I bought some more low growing, colorful (eventually) perennials for that small front section I have been wanting to brighten up at my Aunt’s. You can click on the pics to enlarge.

So keep moving. Watch your elders to notice any differences in their gait and mental aptitude. What you do about it is of interest, but their safety is important…physically and mentally. Which brings to mind something else.

My Mom at some point unknown to me joined a network of supposed elders and exchanged greeting cards with strangers. She sent cards and she received many cards. How sweet. I suppose so. Maybe a bad response on my part. I thought it was BS. I get it. I just don’t see it beyond the absolute lonely out there and maybe that was my mom’s intent. But, she didn’t really know about these strangers she wrote to. 

She sure as hell didn’t notice the return address to the Oregon State Penitentiary from some predatory asshole that was writing her. I put a stop to that and clued her in. Of course, I wasn’t delicate enough. She was living under our roof in decline, in hospice, and soon dead. 

Today, I heard of another elder, living alone, at odds with her daughter. Somehow, the facts are still sketchy, she made the acquaintance of an asshole. She corresponded with him. He eventually showed up at her door and of course was admitted. Once inside her home, he restrained her. Drugged her. ‘Assaulted’ her. Robbed her. She may or may not make it. Will she ever be the same? Will her family, who had backed away to keep the peace, be the same?

Without delving into either of the above incidents….the dynamic is the same whether we are talking about there taking their meds, living safe, hoarding, asking for help, consorting with assholes: are you involved and if not, and near, is it because you are avoiding the wrath, the anger, the cold shoulder, the guilt? Hmmm…one can see there are various degrees of guilt and regret.

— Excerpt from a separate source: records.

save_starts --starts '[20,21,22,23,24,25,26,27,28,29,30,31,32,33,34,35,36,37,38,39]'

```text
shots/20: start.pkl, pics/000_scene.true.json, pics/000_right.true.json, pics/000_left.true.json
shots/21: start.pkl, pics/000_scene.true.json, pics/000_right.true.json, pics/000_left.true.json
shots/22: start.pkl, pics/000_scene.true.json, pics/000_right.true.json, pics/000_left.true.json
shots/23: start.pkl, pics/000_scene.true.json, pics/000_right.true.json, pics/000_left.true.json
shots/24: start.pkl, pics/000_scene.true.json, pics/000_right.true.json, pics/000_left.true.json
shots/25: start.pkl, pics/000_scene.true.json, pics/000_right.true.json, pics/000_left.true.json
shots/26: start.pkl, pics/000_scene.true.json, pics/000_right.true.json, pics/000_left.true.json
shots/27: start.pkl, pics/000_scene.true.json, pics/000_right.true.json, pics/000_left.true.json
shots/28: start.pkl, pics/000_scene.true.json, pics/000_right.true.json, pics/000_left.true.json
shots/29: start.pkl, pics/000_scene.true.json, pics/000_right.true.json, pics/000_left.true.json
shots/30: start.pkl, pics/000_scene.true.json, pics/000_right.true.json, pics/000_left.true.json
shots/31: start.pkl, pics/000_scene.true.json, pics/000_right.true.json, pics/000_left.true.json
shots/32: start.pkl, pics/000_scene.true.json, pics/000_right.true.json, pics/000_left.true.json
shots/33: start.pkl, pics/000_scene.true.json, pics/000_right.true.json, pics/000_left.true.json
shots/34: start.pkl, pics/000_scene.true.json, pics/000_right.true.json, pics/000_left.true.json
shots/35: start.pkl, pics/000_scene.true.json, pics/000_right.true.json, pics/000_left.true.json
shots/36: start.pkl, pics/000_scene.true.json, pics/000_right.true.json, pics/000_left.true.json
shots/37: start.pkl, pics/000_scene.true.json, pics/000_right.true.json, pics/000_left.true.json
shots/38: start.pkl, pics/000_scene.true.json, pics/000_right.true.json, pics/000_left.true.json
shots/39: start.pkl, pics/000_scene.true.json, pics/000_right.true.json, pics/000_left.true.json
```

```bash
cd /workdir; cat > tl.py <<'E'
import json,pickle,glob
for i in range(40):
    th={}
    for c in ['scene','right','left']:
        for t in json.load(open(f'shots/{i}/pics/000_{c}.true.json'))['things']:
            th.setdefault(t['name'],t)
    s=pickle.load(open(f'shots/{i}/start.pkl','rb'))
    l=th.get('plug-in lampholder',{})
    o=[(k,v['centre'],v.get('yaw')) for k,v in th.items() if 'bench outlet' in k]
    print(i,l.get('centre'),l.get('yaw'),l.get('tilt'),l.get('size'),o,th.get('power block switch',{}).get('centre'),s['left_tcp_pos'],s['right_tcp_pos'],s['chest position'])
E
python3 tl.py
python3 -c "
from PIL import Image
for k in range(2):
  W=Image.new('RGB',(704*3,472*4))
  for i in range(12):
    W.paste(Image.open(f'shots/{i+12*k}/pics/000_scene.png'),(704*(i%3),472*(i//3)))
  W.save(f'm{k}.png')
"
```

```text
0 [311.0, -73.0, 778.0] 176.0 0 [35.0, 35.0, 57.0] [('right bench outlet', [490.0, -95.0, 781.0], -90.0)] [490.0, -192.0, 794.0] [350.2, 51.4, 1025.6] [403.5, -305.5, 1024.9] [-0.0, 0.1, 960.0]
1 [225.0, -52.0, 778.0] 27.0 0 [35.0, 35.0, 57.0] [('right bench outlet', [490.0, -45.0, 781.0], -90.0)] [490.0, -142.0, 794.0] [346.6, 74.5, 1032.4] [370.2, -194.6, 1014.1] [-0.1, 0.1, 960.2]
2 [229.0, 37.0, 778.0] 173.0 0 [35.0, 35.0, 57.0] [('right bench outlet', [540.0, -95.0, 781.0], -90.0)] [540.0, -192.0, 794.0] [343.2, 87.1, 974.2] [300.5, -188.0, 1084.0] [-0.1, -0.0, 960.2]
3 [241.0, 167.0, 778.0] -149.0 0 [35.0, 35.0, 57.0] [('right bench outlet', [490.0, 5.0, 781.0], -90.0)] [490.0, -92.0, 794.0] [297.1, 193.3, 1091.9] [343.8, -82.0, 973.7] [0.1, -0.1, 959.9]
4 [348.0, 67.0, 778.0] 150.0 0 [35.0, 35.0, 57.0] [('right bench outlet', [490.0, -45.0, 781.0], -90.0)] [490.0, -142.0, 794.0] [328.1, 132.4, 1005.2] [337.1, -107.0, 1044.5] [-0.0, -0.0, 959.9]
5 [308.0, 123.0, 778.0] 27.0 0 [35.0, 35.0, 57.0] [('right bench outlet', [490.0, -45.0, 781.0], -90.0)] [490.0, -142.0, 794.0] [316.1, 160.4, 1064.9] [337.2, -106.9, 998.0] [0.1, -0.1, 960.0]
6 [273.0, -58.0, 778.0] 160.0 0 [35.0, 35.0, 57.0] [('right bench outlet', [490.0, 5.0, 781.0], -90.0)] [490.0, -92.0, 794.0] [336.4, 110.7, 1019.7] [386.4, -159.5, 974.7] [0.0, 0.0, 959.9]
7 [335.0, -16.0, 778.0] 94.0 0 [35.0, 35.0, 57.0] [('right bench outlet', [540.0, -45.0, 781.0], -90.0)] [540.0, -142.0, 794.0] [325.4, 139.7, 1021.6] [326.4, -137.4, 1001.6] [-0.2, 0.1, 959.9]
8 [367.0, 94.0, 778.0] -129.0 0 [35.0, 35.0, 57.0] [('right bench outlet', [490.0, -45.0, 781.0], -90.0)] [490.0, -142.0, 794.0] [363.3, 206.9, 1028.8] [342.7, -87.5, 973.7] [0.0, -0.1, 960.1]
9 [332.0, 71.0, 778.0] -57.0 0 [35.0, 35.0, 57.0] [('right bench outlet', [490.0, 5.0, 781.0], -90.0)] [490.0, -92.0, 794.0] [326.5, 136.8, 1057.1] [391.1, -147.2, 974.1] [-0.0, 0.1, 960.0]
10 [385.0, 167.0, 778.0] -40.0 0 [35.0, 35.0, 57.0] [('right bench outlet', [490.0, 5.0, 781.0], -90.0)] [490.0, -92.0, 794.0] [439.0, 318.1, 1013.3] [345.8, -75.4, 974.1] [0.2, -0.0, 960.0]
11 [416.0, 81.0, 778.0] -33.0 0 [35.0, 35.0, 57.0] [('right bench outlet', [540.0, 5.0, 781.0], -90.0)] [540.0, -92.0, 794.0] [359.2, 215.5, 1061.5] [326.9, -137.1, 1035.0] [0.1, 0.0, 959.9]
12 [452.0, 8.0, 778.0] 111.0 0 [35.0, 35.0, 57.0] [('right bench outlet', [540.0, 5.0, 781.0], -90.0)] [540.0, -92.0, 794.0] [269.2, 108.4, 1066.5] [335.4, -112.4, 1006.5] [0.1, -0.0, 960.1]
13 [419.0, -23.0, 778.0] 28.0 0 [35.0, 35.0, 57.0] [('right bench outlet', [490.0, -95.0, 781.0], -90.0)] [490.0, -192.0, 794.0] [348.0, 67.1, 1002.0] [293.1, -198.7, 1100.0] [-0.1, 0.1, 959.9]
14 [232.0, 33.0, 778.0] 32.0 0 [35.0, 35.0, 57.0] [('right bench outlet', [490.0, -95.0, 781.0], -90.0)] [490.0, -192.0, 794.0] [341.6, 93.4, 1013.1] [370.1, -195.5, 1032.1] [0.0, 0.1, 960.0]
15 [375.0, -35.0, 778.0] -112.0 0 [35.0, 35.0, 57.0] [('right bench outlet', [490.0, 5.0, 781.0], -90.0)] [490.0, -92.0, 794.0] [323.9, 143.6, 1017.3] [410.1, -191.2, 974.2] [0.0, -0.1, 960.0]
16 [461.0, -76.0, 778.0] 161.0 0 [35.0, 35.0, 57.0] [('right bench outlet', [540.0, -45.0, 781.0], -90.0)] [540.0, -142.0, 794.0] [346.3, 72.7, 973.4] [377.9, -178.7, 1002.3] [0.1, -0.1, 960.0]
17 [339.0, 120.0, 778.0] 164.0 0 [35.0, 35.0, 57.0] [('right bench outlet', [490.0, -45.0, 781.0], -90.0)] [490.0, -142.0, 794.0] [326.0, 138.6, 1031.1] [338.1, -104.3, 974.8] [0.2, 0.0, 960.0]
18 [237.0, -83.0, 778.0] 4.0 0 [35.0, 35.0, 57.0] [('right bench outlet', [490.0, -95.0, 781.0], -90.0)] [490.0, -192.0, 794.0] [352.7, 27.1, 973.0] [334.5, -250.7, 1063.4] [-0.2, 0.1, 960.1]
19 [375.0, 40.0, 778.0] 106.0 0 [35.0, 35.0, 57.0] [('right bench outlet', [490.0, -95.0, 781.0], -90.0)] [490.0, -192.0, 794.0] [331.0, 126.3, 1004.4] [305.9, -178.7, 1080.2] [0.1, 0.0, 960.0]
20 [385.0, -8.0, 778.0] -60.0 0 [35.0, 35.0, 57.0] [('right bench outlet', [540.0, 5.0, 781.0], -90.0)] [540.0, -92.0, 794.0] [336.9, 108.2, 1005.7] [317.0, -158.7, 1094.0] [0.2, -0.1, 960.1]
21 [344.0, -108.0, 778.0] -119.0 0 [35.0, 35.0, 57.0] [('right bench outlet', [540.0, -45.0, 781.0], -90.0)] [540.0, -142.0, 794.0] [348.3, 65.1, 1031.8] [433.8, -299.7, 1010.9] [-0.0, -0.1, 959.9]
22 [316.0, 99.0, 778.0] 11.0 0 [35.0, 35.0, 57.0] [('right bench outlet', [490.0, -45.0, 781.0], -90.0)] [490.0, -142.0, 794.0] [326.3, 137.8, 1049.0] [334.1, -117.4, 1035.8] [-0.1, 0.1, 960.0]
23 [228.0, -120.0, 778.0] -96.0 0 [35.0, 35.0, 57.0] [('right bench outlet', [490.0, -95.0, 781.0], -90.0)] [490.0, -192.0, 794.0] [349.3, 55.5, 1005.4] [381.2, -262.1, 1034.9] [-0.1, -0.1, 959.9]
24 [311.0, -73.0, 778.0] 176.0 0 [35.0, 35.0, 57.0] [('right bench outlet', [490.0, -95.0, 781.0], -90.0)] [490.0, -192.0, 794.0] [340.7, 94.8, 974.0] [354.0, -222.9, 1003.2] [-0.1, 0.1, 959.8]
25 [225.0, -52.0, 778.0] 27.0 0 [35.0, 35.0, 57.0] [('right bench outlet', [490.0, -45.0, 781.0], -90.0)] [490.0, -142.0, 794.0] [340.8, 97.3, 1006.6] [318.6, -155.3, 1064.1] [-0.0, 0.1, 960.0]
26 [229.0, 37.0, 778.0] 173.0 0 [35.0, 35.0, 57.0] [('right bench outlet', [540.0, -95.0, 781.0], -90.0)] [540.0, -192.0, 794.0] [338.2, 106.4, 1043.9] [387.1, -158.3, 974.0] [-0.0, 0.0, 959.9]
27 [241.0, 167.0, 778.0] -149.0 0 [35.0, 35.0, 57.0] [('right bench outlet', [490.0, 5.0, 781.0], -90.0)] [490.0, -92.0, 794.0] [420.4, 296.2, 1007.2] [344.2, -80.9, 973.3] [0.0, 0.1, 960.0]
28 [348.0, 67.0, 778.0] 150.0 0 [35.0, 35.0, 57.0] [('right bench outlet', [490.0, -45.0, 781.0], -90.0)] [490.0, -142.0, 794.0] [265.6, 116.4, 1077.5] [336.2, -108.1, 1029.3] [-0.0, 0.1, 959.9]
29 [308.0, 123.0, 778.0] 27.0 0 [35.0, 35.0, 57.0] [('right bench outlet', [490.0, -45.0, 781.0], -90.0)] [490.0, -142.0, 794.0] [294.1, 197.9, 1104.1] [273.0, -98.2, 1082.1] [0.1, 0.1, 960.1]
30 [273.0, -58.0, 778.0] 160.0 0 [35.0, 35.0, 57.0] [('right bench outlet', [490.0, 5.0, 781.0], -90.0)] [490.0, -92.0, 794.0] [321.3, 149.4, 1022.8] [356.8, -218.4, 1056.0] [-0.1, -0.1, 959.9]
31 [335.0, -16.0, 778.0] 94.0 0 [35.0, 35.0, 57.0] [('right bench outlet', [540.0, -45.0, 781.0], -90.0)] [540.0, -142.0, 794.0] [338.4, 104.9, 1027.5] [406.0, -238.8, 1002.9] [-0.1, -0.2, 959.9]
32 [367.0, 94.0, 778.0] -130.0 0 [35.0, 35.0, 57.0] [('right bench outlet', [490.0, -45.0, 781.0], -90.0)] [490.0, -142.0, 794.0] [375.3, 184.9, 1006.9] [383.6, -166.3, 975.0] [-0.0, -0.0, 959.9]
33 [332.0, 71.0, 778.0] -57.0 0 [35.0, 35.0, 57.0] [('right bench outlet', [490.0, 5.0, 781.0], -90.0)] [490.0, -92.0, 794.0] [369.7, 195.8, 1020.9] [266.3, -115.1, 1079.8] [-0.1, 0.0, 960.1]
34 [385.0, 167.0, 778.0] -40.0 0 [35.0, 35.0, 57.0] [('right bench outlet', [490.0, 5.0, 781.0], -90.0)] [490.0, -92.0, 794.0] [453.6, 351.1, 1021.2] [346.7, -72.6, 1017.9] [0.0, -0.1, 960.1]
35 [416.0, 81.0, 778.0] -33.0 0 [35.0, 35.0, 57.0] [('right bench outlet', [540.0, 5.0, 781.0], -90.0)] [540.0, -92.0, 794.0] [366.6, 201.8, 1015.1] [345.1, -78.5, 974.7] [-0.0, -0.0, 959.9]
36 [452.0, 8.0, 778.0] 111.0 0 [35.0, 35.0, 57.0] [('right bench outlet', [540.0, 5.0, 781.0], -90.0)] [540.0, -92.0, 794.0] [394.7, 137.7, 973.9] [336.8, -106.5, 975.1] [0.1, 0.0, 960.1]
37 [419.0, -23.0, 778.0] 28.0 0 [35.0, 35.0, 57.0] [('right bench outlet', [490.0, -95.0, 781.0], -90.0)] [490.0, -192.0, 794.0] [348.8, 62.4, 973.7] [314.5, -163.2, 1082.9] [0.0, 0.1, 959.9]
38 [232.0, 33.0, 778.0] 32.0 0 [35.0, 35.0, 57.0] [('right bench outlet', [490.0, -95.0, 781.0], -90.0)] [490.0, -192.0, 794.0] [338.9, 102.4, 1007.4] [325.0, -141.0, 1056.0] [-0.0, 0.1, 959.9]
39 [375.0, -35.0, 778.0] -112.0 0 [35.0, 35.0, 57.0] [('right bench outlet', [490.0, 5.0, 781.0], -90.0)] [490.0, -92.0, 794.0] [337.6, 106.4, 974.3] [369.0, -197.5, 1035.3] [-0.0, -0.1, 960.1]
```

So tell me, do you do a better job of tracking your twelve year old’s conduct…who they associate with, their health? Do you give a crap at their blow back…nope. I know, I know there is the respect issue and parent/child relationship. If they are acting like a child then you have to respond. But, you decide to be as delicate, patronizing, manipulative as you have to be, just make sure they are safe and no predators are writing them or Lord have mercy visiting them. Speak Up!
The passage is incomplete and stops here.